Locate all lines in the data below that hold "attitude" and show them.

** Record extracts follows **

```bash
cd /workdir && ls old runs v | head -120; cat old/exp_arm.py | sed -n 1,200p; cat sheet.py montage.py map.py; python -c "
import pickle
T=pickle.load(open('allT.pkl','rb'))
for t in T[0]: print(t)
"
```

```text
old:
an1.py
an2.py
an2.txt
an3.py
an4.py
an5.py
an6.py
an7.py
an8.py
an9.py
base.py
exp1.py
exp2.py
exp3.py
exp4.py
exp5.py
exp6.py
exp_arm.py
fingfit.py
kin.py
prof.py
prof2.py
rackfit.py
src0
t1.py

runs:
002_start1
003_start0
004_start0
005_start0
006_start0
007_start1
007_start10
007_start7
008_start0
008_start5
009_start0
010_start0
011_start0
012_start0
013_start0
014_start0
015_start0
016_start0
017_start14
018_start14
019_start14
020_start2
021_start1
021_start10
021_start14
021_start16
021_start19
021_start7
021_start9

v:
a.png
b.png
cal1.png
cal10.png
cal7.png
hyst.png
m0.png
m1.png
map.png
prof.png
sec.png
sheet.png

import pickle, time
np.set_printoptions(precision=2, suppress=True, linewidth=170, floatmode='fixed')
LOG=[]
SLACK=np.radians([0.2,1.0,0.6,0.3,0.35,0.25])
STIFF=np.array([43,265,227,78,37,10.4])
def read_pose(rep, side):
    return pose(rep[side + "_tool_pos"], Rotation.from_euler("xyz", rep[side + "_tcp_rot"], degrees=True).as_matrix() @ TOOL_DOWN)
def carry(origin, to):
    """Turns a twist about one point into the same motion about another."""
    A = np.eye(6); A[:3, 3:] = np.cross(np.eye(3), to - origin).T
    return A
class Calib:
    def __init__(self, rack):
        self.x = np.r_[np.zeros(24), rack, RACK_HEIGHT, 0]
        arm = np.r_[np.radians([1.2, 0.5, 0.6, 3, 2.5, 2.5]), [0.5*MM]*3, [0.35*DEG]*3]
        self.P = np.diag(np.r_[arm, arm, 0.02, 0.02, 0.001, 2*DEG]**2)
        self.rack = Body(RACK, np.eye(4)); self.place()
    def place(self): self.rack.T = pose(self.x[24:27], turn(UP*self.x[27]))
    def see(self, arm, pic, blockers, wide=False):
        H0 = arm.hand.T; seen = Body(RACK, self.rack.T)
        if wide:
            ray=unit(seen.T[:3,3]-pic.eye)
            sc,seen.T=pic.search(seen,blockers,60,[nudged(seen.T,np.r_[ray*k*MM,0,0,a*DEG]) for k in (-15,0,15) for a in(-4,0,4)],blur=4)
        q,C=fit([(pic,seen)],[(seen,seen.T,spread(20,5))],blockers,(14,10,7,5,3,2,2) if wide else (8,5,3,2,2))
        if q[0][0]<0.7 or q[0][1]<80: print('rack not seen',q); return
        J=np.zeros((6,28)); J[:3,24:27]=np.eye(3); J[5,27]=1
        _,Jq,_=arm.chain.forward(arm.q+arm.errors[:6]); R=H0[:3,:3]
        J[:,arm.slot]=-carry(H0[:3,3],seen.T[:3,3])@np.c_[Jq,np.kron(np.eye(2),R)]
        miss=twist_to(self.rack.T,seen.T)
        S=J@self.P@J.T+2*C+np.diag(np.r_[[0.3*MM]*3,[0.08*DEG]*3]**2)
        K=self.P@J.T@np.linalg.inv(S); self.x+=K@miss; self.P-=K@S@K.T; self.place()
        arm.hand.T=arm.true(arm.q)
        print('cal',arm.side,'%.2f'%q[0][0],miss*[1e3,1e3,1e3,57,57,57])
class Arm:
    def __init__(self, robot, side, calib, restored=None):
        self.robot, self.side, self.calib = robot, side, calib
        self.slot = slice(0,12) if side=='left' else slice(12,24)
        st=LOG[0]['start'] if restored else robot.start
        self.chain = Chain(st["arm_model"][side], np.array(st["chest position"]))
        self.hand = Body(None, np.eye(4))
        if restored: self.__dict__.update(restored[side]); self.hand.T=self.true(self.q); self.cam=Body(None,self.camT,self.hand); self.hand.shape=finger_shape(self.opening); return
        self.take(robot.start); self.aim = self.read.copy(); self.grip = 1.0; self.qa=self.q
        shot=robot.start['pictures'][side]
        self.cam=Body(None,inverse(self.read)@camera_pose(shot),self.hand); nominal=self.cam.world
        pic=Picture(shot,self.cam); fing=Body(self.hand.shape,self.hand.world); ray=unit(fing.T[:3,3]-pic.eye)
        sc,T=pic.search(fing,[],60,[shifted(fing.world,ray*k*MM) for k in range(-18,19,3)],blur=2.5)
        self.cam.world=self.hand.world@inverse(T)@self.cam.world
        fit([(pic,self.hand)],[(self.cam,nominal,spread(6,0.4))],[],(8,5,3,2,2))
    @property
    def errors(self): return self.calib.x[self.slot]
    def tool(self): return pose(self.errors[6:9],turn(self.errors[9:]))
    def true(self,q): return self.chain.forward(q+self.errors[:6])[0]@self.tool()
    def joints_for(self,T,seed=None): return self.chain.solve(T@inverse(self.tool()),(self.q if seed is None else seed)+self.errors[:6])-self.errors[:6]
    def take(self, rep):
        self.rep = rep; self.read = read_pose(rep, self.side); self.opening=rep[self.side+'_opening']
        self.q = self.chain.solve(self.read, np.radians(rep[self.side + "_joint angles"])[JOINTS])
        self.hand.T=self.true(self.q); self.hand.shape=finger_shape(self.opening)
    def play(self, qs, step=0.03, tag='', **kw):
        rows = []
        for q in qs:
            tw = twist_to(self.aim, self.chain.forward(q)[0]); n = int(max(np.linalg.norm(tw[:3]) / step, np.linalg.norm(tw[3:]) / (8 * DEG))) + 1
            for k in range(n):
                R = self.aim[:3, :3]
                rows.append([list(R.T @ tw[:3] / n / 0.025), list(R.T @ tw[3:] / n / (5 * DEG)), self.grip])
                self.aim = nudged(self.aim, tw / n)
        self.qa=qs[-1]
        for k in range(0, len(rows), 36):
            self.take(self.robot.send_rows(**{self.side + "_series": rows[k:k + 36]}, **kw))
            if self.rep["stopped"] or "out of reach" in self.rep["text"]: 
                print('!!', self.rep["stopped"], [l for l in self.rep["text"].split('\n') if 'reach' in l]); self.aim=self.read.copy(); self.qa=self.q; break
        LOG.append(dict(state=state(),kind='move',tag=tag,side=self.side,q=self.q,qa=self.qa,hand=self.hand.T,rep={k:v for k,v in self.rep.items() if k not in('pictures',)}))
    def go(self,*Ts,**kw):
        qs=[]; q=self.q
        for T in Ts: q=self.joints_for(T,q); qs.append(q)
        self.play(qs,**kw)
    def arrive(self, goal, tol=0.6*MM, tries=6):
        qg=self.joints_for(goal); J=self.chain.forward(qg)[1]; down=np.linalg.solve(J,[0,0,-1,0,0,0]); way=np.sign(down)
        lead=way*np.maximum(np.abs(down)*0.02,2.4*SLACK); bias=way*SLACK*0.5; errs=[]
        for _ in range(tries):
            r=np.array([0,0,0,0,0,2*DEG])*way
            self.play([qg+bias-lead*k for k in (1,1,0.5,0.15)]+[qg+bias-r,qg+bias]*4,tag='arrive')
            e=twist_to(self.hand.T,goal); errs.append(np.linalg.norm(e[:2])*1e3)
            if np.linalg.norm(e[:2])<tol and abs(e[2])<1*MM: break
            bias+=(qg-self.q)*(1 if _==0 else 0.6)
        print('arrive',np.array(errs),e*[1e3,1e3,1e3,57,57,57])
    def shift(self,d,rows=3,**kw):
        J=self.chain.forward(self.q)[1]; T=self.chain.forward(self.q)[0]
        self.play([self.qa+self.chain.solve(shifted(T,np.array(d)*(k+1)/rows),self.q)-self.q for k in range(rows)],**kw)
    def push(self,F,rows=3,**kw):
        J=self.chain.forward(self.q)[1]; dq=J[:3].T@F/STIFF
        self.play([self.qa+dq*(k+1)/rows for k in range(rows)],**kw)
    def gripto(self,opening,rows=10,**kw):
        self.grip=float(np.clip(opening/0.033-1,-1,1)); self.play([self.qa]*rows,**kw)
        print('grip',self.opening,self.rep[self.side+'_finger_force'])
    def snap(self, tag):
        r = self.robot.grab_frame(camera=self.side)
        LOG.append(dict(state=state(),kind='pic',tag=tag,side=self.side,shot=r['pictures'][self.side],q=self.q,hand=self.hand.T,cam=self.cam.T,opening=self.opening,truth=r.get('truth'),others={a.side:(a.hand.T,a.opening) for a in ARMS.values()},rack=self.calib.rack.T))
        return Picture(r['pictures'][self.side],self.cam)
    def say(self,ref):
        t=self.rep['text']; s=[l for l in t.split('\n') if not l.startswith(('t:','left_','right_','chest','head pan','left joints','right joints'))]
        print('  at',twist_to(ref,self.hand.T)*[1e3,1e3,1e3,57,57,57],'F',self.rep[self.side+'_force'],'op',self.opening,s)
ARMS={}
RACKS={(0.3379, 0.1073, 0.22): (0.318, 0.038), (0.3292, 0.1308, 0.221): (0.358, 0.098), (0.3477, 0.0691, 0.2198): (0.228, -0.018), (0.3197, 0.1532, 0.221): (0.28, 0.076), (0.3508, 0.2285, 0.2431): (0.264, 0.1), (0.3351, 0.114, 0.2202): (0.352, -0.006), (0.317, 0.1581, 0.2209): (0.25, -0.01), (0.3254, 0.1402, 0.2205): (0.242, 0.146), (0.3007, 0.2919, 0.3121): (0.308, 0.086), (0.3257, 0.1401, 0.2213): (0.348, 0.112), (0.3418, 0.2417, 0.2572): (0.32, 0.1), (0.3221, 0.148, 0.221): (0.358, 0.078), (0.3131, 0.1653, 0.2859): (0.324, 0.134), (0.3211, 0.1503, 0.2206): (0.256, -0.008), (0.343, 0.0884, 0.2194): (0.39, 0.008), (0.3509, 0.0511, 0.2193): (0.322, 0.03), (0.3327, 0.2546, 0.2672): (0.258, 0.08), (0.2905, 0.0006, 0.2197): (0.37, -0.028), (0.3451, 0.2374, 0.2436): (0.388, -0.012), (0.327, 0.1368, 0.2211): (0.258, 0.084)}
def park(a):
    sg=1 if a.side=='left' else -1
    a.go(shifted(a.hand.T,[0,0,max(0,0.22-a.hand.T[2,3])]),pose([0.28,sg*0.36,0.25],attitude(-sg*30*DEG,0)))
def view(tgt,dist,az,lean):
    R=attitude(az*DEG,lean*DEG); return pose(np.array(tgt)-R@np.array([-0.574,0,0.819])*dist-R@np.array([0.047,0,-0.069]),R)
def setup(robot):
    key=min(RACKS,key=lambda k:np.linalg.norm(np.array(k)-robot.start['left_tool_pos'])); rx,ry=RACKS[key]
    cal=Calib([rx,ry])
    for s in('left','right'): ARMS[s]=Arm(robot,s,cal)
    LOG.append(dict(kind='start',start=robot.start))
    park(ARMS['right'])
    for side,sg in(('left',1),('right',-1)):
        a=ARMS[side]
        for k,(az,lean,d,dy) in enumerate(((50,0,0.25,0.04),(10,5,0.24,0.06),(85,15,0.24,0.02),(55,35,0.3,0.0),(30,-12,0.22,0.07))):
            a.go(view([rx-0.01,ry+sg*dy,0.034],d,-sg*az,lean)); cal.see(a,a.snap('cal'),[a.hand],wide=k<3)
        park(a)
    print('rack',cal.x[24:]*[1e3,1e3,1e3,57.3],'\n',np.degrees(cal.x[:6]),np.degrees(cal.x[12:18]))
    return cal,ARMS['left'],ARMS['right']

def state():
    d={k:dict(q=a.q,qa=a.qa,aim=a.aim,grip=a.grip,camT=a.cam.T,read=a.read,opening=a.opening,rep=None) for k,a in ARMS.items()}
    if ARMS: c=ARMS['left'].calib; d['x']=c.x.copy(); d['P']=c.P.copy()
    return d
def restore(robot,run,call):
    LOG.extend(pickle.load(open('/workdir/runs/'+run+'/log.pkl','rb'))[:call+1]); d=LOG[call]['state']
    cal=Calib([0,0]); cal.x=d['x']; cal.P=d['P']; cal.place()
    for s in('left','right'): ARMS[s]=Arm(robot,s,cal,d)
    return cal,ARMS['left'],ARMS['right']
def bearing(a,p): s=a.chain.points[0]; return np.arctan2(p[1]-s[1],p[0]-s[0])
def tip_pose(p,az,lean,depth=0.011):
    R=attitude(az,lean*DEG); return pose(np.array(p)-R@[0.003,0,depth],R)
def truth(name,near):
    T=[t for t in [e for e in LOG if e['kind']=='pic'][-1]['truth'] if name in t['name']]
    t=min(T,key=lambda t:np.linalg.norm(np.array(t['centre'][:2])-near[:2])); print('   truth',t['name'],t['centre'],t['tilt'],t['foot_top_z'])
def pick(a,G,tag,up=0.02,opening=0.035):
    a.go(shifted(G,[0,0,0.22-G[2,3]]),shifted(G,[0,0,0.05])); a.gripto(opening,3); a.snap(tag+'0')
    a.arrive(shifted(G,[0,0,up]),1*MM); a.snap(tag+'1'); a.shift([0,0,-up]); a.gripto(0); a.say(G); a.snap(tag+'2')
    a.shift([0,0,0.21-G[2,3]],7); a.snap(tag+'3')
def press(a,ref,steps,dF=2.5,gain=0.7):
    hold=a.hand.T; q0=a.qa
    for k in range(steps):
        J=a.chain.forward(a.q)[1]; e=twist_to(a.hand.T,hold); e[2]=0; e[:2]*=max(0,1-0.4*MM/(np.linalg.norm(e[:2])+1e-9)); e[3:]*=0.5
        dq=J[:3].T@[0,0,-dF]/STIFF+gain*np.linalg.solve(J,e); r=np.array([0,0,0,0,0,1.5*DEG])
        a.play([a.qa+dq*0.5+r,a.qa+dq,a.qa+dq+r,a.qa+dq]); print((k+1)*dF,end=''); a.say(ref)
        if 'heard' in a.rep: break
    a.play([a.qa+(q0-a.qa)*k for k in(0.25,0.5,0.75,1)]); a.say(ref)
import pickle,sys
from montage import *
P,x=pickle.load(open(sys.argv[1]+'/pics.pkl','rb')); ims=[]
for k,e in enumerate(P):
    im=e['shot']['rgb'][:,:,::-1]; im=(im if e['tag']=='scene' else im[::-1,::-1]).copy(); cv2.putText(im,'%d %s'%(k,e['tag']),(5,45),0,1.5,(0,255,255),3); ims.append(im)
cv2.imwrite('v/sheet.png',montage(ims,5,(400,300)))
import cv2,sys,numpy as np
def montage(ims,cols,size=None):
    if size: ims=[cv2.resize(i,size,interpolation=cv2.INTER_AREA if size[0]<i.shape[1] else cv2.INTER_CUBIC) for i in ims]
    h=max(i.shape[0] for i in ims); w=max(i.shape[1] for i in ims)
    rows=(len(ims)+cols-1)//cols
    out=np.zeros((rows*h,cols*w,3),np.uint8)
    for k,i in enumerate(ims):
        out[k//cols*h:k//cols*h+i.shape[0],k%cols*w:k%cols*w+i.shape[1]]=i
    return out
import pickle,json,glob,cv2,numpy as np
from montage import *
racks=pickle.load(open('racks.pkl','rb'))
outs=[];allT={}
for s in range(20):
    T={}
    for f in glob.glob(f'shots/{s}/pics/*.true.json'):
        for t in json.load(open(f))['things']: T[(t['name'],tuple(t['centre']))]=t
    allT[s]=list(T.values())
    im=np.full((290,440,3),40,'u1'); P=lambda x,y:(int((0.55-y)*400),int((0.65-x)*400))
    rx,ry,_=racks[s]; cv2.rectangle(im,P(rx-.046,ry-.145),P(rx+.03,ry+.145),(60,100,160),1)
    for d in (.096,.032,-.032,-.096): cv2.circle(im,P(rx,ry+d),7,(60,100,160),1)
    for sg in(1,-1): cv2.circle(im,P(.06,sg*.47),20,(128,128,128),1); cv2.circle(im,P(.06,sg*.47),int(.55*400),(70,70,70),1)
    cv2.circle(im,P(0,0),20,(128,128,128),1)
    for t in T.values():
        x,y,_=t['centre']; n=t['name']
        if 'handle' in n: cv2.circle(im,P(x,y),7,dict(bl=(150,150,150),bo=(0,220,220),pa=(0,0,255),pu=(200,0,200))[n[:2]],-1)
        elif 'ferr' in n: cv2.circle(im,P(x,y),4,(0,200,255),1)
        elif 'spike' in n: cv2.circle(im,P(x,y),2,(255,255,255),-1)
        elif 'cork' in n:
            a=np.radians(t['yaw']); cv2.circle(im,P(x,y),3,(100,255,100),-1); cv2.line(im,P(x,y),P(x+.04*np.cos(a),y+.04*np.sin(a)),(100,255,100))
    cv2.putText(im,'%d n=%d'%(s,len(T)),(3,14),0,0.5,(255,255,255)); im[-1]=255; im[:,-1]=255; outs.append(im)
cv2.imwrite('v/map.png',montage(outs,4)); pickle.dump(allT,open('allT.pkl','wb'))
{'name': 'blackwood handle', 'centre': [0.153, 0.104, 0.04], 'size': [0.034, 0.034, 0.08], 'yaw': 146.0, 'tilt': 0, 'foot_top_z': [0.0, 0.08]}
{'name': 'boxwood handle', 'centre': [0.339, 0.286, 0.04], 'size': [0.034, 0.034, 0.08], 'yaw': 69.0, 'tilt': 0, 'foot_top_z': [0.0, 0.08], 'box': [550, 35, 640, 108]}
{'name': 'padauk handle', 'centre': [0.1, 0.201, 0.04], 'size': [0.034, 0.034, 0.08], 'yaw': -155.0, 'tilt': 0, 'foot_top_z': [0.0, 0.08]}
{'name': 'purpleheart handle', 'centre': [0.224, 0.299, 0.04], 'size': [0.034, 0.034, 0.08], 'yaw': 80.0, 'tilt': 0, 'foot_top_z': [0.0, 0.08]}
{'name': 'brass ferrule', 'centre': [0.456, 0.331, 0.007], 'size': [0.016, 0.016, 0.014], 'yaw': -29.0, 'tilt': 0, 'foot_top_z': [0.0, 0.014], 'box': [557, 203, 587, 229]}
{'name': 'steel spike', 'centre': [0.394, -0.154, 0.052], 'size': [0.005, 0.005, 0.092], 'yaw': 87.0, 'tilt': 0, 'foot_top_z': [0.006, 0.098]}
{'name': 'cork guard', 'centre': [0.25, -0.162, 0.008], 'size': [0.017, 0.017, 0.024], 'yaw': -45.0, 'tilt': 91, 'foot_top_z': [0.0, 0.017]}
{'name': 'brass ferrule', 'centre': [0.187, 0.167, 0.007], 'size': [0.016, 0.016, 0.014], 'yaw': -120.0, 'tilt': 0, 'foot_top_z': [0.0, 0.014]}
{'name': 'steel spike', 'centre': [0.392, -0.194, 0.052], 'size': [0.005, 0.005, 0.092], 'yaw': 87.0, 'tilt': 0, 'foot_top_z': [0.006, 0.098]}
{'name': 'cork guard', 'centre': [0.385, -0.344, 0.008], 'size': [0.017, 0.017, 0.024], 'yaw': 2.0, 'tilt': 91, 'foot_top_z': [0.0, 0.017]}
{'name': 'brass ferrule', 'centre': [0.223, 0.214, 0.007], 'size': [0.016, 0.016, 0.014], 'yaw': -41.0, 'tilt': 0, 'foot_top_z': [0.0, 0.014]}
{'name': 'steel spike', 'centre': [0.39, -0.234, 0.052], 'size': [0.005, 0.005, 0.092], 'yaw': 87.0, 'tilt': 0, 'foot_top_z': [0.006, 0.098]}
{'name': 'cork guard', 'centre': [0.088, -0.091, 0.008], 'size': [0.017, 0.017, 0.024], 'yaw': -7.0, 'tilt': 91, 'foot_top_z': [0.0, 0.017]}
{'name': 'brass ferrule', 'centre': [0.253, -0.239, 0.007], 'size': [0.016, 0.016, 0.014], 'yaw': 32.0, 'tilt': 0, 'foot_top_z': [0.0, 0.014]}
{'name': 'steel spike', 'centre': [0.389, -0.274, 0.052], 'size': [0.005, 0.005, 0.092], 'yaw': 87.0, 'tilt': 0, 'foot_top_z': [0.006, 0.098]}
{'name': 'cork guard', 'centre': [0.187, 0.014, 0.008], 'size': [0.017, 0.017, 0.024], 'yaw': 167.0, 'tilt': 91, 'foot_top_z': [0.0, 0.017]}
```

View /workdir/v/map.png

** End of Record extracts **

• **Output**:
    a.go(shifted(a.hand.T,[0,0,max(0,0.22-a.hand.T[2,3])]),pose([0.28,sg*0.36,0.25],attitude(-sg*30*DEG,0)))
    R=attitude(az*DEG,lean*DEG); return pose(np.array(tgt)-R@np.array([-0.574,0,0.819])*dist-R@np.array([0.047,0,-0.069]),R)
    R=attitude(az,lean*DEG); return pose(np.array(p)-R@[0.003,0,depth],R)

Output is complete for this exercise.